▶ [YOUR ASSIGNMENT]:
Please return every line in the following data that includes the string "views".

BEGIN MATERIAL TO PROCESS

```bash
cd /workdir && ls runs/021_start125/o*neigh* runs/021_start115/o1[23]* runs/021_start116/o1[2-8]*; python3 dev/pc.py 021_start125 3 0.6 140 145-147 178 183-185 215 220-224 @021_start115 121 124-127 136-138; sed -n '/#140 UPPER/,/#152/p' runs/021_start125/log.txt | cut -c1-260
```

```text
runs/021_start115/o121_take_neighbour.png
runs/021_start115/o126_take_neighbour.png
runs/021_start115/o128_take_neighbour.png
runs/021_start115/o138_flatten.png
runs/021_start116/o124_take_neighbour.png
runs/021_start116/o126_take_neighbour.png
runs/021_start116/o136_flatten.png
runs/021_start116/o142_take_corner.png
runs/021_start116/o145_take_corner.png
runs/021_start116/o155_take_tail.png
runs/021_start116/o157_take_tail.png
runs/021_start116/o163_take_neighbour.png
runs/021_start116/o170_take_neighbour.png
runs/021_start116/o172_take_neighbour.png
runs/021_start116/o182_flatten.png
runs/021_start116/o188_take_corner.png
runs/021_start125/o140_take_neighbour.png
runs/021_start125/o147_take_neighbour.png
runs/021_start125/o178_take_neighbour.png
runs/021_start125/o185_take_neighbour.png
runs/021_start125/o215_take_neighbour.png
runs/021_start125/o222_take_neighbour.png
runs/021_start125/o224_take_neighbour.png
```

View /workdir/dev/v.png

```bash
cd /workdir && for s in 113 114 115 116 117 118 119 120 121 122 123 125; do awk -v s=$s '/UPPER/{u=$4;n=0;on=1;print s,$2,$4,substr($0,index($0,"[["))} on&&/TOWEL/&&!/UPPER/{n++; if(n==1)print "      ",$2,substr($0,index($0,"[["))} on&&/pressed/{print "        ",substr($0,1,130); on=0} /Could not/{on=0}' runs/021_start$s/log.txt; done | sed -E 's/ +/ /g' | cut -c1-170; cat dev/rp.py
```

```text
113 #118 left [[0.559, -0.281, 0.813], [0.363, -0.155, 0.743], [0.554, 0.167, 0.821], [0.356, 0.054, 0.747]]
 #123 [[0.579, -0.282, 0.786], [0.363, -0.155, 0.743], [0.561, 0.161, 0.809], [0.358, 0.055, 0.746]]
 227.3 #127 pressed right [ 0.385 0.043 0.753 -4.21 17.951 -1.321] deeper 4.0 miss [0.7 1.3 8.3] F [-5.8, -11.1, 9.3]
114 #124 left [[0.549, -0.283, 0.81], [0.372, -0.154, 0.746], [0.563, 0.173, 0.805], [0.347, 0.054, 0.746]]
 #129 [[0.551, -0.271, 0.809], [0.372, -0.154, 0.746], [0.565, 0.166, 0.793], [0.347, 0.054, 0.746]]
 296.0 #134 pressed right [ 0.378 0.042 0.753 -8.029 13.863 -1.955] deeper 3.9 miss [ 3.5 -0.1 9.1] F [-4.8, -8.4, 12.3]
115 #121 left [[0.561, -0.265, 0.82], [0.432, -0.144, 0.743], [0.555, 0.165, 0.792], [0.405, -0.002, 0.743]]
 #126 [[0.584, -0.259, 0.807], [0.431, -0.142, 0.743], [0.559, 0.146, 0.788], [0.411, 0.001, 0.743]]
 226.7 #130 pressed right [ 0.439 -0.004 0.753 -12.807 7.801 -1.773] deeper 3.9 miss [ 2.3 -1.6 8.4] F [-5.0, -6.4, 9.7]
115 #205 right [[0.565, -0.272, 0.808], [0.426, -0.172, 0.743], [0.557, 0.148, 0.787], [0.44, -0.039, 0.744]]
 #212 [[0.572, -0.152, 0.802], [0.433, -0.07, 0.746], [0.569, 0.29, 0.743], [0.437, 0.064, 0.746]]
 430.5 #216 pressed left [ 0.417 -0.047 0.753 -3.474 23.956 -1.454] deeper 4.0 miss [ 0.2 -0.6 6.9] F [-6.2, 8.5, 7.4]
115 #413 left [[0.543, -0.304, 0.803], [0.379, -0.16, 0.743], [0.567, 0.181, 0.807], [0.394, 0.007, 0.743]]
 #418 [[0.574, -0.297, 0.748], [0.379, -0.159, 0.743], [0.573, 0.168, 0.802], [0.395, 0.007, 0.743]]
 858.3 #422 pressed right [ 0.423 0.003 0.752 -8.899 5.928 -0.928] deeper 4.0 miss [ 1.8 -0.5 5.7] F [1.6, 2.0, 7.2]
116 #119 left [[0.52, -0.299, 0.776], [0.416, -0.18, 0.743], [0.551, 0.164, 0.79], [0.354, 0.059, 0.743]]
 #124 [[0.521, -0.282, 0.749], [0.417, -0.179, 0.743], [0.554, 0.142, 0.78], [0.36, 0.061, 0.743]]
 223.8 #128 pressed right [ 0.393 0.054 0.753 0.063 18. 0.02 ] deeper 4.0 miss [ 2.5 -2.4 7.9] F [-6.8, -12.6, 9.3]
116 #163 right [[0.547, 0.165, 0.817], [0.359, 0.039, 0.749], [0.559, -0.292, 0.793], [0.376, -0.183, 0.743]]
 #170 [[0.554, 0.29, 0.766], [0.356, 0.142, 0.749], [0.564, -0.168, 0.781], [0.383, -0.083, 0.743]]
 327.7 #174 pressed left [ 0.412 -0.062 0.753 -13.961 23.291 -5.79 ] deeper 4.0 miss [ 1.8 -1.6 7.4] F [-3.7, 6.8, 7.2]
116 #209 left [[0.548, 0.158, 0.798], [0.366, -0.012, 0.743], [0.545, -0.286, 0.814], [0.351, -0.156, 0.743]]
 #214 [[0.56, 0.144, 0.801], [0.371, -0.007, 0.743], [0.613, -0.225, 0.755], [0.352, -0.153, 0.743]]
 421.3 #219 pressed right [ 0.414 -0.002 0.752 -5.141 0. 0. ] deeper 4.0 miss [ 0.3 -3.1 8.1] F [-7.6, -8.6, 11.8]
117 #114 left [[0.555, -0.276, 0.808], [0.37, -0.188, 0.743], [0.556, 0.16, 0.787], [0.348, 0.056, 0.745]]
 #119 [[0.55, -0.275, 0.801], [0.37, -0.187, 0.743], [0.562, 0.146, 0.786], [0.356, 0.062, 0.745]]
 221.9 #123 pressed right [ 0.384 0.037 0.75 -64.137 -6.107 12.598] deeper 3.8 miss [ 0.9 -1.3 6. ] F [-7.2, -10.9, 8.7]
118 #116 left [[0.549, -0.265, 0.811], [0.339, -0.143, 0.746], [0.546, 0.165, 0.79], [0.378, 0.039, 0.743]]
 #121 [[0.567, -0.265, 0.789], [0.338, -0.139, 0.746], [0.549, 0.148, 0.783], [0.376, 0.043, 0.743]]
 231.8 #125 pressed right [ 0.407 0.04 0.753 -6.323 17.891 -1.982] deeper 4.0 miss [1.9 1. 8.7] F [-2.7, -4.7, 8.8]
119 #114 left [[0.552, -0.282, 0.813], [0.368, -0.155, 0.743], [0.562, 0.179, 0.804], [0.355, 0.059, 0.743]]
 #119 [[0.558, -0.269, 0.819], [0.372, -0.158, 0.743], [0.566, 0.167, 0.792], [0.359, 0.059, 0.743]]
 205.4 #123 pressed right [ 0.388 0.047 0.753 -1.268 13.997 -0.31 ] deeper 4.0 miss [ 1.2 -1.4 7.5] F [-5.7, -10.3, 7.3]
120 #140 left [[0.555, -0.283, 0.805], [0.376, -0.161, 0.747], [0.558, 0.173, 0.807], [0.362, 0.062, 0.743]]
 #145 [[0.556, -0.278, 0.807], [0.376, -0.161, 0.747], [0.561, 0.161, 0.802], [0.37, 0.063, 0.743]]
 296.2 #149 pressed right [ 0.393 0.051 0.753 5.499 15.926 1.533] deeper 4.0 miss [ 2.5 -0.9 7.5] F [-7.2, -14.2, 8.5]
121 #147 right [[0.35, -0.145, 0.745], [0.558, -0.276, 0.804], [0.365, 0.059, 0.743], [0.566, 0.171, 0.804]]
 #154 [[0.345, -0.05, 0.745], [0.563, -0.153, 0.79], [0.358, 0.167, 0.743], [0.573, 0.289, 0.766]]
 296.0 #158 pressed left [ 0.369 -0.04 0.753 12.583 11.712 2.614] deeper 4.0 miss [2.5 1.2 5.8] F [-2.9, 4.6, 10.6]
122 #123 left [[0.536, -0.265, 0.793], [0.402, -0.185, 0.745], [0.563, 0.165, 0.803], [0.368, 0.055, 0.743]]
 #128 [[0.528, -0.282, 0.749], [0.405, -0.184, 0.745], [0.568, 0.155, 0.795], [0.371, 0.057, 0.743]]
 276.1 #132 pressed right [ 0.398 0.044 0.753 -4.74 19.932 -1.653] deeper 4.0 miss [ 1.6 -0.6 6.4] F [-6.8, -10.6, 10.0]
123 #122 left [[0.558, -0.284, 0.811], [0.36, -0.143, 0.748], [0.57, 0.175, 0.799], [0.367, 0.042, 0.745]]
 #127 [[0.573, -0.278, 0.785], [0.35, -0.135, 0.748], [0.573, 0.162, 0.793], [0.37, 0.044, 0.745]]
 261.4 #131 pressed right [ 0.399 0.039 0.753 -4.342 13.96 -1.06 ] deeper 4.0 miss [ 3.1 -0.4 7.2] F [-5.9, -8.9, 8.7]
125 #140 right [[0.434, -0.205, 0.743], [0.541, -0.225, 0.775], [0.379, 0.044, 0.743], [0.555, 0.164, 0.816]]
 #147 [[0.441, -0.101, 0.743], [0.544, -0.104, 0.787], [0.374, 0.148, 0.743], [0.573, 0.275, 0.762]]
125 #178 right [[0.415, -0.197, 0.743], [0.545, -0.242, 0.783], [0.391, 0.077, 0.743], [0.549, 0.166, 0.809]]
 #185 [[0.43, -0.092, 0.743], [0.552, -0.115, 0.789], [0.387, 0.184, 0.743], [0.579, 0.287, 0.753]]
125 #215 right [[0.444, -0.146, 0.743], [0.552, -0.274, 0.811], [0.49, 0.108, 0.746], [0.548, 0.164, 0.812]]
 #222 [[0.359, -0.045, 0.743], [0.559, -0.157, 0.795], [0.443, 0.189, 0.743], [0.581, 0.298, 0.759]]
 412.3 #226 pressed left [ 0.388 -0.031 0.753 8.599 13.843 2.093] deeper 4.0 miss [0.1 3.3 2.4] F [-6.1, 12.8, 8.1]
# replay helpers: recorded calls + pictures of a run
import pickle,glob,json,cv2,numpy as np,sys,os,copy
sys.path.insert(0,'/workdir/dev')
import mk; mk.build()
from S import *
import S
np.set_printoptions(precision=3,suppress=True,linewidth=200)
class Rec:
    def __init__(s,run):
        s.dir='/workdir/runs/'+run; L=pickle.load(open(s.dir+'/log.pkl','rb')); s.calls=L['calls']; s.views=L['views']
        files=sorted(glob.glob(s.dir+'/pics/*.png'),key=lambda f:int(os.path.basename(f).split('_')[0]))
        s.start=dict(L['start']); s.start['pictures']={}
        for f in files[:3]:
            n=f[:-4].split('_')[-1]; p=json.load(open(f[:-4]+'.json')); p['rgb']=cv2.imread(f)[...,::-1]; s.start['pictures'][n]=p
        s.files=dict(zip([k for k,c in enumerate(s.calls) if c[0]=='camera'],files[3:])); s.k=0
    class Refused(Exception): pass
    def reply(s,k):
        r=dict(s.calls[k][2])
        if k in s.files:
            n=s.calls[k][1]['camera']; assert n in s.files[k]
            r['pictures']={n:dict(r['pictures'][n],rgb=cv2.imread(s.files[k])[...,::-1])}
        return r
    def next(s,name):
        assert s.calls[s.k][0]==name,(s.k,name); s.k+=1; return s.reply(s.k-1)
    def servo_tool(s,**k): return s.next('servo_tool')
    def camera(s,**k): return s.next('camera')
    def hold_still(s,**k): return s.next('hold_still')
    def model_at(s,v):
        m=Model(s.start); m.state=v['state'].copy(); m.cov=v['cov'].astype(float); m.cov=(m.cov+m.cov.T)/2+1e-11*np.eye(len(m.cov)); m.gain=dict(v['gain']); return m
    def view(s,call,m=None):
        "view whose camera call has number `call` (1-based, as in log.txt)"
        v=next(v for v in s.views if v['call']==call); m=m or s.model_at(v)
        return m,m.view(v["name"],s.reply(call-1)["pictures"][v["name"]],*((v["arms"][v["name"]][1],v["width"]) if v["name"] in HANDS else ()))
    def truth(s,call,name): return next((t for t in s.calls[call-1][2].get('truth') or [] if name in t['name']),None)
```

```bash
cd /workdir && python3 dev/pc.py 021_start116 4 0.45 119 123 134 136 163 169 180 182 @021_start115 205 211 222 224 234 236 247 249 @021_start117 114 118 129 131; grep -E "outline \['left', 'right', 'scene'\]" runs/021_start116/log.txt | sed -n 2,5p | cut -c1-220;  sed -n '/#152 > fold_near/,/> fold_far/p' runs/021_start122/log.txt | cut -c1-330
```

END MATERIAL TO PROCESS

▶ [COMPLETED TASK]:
        s.dir='/workdir/runs/'+run; L=pickle.load(open(s.dir+'/log.pkl','rb')); s.calls=L['calls']; s.views=L['views']
        v=next(v for v in s.views if v['call']==call); m=m or s.model_at(v)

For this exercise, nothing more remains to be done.